Küçük ziyaretleri unutmadığımı çok iyi bilirsin.
Onu binlerce kez öpüyorum ve orada olacağım anı sabırsızlıkla bekliyorum.
Herşey senin için, yaşam, mutluluk, zevk senin yarattıklarından başka bir şey değil.
Ondan boşandıktan sonra bu sevgiyi söküp atmak pek kolay olmadı ama karşısına Emilie çıkınca kalbi yine çarpmaya basladı. Üstelik bu aşk Josephine ile olduğu gibi tek değil, çift taraflıydı.
Charles ve Catherine
Tarihi değiştiren aşklardan biri İngiliz Parlamentosunun İrlandalı bir milletvekili olan Charles Parnellin aşkı. 1857de İngiltere Parlamentosuna katılan Charles Parnell İrlandanın özerkliğini savunuyordu.
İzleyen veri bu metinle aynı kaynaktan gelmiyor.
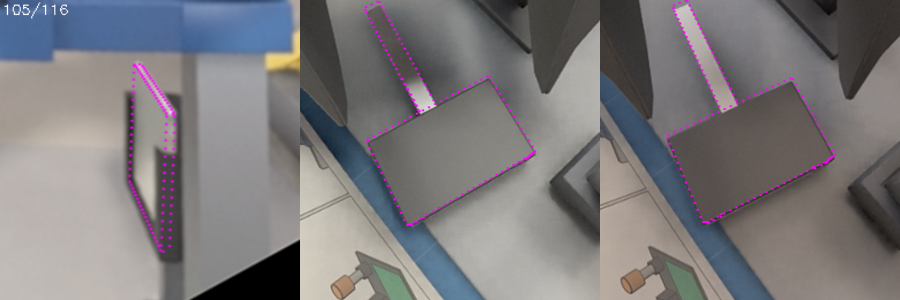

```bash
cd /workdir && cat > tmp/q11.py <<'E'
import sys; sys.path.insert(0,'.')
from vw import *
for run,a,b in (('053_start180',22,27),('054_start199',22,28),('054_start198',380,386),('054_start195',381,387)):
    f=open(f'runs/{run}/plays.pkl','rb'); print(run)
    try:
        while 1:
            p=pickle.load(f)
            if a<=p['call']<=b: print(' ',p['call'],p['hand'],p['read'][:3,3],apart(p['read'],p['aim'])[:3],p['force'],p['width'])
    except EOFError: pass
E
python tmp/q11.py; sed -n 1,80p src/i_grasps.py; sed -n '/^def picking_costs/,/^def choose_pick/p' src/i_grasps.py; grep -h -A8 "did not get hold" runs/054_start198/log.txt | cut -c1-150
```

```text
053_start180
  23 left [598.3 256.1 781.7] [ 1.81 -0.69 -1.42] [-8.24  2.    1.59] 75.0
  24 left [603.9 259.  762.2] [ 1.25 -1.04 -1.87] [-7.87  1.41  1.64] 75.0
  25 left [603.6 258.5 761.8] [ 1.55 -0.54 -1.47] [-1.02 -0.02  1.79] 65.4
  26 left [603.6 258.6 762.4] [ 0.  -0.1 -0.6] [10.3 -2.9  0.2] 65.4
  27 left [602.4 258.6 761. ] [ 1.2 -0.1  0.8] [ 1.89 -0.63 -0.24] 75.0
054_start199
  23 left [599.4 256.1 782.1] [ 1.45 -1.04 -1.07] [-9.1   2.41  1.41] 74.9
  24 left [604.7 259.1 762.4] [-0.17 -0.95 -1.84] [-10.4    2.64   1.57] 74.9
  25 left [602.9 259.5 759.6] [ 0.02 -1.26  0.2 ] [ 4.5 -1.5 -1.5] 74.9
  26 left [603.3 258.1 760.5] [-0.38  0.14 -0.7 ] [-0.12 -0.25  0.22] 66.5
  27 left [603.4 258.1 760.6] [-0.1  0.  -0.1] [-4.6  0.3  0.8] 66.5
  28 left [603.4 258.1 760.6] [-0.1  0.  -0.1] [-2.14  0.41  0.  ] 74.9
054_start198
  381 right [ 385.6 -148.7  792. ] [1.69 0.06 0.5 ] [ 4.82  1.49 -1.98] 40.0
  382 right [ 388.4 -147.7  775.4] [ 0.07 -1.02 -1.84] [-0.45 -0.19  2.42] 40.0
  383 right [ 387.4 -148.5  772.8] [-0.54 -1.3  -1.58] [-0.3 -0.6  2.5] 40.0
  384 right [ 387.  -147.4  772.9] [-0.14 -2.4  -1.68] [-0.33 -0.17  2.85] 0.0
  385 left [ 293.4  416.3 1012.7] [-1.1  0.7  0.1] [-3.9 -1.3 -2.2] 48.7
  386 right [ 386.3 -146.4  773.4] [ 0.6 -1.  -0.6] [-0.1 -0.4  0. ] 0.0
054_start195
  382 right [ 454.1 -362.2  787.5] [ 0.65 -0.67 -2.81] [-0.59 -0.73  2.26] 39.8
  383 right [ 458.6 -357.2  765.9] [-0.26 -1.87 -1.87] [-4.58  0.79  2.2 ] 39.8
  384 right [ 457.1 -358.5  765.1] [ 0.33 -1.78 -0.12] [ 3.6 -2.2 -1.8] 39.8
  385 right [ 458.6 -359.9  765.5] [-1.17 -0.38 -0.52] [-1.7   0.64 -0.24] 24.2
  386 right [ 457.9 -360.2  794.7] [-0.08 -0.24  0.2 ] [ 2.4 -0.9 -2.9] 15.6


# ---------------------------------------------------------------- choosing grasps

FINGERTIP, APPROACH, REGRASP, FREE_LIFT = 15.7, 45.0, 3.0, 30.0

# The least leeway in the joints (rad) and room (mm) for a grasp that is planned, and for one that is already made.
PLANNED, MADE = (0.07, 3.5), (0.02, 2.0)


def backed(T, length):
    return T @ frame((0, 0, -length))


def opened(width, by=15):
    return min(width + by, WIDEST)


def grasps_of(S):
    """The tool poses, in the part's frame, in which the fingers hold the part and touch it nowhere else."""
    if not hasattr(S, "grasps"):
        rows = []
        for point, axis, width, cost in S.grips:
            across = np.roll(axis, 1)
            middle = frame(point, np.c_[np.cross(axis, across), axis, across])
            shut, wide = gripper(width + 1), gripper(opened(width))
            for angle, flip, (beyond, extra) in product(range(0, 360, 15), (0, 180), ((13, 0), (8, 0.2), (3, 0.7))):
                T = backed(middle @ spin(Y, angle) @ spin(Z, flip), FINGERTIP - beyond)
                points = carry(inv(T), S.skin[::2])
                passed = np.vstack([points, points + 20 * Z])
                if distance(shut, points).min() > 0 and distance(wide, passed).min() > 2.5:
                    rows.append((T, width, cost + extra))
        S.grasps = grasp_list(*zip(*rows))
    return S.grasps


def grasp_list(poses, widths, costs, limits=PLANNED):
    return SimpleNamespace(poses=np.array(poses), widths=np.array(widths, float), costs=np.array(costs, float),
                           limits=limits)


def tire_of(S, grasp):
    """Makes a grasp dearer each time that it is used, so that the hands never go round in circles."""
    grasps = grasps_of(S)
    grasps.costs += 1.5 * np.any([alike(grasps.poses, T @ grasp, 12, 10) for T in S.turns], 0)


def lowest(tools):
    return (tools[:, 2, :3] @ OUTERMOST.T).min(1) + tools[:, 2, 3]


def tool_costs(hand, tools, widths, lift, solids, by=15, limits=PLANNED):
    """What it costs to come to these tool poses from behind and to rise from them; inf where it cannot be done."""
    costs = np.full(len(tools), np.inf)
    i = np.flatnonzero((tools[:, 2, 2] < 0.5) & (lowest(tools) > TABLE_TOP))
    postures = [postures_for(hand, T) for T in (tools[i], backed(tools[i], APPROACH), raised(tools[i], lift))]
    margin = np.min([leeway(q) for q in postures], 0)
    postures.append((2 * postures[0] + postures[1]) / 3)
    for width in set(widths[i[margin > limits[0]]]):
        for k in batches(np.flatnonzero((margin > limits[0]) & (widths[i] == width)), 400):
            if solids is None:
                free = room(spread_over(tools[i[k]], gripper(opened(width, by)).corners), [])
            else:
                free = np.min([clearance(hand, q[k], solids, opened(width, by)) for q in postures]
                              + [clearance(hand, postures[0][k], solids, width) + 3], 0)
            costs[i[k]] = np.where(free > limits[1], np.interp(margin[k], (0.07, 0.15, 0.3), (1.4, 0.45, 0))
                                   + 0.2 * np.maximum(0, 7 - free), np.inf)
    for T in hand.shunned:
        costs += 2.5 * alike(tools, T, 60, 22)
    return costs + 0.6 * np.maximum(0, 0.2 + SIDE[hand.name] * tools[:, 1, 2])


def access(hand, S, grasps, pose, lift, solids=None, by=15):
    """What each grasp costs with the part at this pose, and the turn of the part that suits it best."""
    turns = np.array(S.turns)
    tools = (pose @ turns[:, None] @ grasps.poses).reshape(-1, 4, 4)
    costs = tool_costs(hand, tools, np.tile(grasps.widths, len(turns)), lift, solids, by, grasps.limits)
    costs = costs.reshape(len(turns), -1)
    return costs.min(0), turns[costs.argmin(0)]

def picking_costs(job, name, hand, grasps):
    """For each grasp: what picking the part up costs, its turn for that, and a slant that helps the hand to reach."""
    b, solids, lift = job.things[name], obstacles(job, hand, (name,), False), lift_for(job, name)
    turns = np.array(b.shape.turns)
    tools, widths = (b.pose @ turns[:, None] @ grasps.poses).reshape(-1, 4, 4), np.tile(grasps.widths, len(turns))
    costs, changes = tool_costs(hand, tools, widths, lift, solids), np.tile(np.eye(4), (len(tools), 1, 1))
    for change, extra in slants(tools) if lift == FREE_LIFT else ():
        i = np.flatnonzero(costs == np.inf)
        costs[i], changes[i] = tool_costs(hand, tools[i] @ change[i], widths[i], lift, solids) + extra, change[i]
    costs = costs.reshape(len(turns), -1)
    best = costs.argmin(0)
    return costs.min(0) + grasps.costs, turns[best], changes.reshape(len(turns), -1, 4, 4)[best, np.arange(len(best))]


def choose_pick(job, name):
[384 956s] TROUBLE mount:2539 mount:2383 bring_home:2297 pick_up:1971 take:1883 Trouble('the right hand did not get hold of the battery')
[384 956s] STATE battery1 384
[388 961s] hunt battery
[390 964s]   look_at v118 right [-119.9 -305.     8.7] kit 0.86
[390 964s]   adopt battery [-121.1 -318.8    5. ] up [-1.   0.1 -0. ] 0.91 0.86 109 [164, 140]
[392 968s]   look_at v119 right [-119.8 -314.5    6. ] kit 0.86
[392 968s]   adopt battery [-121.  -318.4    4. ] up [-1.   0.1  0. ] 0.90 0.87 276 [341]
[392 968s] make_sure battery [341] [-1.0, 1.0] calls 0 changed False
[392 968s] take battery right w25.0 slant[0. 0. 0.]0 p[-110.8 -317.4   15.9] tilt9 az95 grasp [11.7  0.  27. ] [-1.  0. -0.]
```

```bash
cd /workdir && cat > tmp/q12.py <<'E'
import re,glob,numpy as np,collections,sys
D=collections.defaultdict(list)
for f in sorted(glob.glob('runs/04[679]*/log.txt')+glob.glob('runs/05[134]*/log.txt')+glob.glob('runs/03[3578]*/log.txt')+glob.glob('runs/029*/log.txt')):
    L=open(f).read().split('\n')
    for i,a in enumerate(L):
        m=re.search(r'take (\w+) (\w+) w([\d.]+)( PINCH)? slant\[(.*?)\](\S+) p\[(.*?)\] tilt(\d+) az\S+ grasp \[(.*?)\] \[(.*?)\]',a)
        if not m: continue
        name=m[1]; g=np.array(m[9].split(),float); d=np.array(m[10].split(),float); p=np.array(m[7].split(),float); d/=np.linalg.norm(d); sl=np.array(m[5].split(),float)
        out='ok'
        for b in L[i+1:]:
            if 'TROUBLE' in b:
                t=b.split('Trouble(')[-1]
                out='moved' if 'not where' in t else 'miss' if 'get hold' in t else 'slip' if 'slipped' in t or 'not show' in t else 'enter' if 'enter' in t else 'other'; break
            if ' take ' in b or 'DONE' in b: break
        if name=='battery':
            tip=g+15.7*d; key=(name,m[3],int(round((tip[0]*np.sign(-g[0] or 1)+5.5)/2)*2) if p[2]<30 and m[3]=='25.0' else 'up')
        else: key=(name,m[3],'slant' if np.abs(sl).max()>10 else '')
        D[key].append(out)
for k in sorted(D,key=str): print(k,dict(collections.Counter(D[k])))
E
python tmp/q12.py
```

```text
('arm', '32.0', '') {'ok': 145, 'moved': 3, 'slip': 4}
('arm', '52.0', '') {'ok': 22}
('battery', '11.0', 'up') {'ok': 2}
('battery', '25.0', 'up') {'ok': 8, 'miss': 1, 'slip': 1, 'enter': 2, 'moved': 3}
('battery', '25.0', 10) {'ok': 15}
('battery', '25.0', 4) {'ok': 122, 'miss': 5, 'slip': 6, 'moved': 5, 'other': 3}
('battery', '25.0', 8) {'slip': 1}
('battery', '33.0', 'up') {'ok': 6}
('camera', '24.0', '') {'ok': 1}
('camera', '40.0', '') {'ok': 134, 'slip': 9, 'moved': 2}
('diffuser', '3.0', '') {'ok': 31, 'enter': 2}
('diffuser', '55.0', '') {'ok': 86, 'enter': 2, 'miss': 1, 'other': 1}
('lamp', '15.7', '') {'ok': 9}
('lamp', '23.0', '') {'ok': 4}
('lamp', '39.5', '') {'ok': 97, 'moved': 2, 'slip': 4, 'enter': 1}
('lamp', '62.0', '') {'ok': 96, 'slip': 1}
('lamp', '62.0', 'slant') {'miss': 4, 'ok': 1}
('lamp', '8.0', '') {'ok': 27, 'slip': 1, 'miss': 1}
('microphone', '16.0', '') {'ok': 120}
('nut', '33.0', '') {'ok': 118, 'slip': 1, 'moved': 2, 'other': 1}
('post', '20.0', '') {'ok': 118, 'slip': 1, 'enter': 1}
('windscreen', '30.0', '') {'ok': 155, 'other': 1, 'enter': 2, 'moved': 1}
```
Beş yıl içinde parlamentoda en çok sözü edilen kişi haline geldi. Mesleğinin zirvesinde ve tam Liberal Partiyi özerlik konusunda razı etmek üzereyken başka bir milletvekilinin karısı olan Catherine OSheaya aşık oldu. Parnell ve Catherine birbirlerini çılgınca sevdiler. Captain OShea karısını mahkemeye verdi. Dönemin İngilteresinde boşanma hele de kocayı aldatma bağışlanacak davranışlar olarak görülmüyordu. Bütün İrlandanın Parnelli desteklemesine karşın Liberal Parti hemen ona karşı cephe aldı. Böylece özerklik konusu da rezalete karıştı. Parnell, Catherinee aşık olmamış ve adı bu olaya karışmamış olsaydı, İrlandanın özerkliğini tanıyan yasayı meclisten çıkarır mıydı bilinmez ama şurası kesin ki bu konuda önemli adımlar atılmış olurdu.
Edward ve Wallis
İngilterede yaşanan bir başka aşk da İngiltere prenslerinde 8. Edwardın aşkıydı. Edward, kral ailesinden olmayan bir kadınla evlenerek tahtında vazgeçti. Çok sevilen bir insan. Olan Edward, Kral ailesinde olmanın verdiği resmiyetten nefret eder, evinde özel dostlarıyla bir arada olmayı tercih ederdi. Ama bir kez evlenip boşanmış Amerikalı Wallis Simpsonla flört etmeye başlaması tüm tepkileri Edwardın üzerine çekmişti. Önceleri Edward, Simpsonla evlenmesinin taht üzerindeki haklarından vazgeçmesini gerektireceğini düşünmemişti. Fakat herkes bu evliliğe karşı çıktı. Bunun üzerine Edward 1936 yılında tahta getirilmesinden birkaç ay önce sevdiği kadın için that üzerindeki haklarından vazgeçtiğini açıkladı. Kendi isteğiyle İngiltereden ayrıldı. Yerine kardeşi 6. George kral oldu.
Aşkın tek başına tarihi değiştirdiğini söylemek yanlış olur ama tarih insanların yaşamlarından oluşur. Ve insan yaşamının en ağır basan öğelerinden biri de aşktır.